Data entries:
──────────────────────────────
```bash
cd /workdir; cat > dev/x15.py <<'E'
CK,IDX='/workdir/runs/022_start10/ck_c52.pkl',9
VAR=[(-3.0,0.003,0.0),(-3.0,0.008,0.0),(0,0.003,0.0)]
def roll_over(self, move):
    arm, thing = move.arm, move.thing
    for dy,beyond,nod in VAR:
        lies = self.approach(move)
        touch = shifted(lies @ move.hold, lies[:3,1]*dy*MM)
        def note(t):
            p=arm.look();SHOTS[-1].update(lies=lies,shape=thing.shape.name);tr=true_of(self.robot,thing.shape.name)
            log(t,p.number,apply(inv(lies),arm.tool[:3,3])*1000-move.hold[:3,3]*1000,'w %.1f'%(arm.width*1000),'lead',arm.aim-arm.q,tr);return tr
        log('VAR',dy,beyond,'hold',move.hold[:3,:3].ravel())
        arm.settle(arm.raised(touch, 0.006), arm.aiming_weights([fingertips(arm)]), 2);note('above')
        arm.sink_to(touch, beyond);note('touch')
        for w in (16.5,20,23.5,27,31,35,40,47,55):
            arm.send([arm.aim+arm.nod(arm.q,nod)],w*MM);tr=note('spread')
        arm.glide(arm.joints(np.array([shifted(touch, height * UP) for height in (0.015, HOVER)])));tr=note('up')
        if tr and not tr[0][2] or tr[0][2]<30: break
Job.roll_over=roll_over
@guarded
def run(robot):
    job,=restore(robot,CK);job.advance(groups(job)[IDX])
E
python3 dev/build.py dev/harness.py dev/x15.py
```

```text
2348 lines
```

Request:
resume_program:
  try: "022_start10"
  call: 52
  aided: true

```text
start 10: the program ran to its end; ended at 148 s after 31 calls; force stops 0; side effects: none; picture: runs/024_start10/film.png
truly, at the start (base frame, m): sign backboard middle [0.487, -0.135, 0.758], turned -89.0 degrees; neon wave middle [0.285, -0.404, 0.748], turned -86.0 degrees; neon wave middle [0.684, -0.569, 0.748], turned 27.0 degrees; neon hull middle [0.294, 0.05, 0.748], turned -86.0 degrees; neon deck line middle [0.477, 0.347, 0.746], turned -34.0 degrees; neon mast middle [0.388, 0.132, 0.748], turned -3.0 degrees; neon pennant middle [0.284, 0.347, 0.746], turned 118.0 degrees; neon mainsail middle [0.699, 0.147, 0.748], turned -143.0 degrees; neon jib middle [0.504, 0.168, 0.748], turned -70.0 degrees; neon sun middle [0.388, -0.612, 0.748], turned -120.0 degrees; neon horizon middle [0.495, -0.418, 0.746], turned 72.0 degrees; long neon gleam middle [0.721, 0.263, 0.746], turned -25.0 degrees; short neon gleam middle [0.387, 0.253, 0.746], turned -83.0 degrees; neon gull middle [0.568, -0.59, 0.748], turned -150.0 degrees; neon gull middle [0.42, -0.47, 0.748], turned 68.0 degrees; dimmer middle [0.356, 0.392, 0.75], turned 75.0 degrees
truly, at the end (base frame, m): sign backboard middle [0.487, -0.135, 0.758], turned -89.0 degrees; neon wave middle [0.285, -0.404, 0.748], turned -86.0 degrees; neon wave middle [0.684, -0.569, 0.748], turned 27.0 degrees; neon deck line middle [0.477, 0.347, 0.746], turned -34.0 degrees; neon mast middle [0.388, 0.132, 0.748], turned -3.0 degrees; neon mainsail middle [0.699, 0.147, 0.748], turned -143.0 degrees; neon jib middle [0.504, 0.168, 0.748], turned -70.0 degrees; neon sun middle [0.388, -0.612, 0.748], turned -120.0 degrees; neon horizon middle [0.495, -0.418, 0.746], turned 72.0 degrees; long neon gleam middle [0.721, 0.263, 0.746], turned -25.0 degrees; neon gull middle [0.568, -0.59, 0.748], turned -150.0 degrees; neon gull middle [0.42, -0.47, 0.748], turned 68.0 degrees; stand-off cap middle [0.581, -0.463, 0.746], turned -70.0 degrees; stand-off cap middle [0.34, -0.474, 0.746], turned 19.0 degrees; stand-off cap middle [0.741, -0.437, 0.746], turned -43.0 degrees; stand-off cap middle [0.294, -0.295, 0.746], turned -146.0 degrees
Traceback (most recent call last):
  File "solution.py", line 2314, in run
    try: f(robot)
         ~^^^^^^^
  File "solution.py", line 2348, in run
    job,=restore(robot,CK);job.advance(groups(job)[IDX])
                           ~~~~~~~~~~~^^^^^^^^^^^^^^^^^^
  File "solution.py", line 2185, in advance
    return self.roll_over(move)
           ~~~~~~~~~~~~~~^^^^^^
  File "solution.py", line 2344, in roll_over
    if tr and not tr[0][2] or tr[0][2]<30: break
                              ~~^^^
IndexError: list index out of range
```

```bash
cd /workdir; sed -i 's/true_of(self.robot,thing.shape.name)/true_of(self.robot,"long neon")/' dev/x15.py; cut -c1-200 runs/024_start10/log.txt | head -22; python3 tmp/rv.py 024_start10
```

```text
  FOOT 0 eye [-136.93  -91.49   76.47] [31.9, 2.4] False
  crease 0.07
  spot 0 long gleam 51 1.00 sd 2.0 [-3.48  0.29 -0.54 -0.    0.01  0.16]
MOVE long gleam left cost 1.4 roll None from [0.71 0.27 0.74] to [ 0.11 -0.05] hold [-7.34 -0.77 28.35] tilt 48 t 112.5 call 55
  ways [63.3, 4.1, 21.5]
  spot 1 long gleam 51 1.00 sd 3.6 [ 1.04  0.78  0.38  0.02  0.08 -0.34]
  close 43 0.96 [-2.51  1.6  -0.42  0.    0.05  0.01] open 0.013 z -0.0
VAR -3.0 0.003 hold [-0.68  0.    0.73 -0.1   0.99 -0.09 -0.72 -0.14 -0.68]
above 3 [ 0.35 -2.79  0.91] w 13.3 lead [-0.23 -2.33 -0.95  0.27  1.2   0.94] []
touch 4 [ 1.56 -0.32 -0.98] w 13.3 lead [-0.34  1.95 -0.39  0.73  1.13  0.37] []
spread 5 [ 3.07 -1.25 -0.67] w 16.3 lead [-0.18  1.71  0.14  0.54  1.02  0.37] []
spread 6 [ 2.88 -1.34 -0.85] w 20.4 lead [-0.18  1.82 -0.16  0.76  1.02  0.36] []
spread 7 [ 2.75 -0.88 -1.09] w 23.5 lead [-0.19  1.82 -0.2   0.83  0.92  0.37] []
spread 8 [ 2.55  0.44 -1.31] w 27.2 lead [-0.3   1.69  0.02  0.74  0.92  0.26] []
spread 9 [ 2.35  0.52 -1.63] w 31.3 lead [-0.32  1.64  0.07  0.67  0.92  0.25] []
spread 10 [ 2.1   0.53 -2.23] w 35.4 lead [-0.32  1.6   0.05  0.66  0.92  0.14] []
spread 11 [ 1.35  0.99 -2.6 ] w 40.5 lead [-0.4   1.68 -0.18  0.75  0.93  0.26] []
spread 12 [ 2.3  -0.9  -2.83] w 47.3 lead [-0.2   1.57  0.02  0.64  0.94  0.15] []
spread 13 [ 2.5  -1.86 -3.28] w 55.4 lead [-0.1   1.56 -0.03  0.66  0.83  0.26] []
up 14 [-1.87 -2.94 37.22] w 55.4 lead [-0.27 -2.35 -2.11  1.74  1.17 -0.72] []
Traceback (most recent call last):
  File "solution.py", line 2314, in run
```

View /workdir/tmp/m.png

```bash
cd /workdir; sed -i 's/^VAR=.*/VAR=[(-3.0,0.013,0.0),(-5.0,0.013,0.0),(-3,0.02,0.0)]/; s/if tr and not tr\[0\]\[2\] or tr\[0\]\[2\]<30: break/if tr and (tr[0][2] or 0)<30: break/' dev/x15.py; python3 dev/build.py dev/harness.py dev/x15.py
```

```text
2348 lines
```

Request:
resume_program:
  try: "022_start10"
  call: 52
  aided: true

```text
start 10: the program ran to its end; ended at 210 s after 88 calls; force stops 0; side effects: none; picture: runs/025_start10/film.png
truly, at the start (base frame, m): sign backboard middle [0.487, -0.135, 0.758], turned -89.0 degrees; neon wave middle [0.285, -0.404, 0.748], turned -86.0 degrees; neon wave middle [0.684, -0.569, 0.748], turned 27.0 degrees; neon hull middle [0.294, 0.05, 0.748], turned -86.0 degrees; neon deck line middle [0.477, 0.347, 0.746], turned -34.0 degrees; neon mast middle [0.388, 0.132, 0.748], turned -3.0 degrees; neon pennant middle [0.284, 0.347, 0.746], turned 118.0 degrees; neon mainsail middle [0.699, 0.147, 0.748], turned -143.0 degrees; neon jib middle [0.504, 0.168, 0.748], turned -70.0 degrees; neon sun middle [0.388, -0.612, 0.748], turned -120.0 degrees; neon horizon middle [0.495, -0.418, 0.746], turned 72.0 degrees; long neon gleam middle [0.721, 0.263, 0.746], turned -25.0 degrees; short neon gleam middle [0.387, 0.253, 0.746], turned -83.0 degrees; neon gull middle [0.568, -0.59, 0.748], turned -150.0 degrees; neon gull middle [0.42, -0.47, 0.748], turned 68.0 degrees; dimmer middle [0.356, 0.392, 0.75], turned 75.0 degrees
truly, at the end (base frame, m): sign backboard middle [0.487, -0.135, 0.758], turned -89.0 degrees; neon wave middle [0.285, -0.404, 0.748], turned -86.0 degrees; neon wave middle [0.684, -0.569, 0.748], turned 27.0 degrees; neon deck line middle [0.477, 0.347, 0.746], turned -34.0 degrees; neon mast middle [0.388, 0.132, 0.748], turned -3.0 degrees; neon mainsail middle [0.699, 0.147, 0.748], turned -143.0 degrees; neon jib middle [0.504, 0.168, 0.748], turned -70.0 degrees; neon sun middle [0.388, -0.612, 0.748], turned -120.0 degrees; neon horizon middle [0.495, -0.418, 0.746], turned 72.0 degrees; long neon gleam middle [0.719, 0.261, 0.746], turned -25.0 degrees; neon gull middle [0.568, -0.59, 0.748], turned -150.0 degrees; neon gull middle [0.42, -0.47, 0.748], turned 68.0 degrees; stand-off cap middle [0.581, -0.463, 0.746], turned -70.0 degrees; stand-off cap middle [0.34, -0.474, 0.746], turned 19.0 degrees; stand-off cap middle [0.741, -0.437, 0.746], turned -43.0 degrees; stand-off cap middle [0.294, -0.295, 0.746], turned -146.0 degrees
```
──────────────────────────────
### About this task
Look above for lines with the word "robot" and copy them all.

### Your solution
            p=arm.look();SHOTS[-1].update(lies=lies,shape=thing.shape.name);tr=true_of(self.robot,thing.shape.name)
def run(robot):
    job,=restore(robot,CK);job.advance(groups(job)[IDX])
    try: f(robot)
    job,=restore(robot,CK);job.advance(groups(job)[IDX])
cd /workdir; sed -i 's/true_of(self.robot,thing.shape.name)/true_of(self.robot,"long neon")/' dev/x15.py; cut -c1-200 runs/024_start10/log.txt | head -22; python3 tmp/rv.py 024_start10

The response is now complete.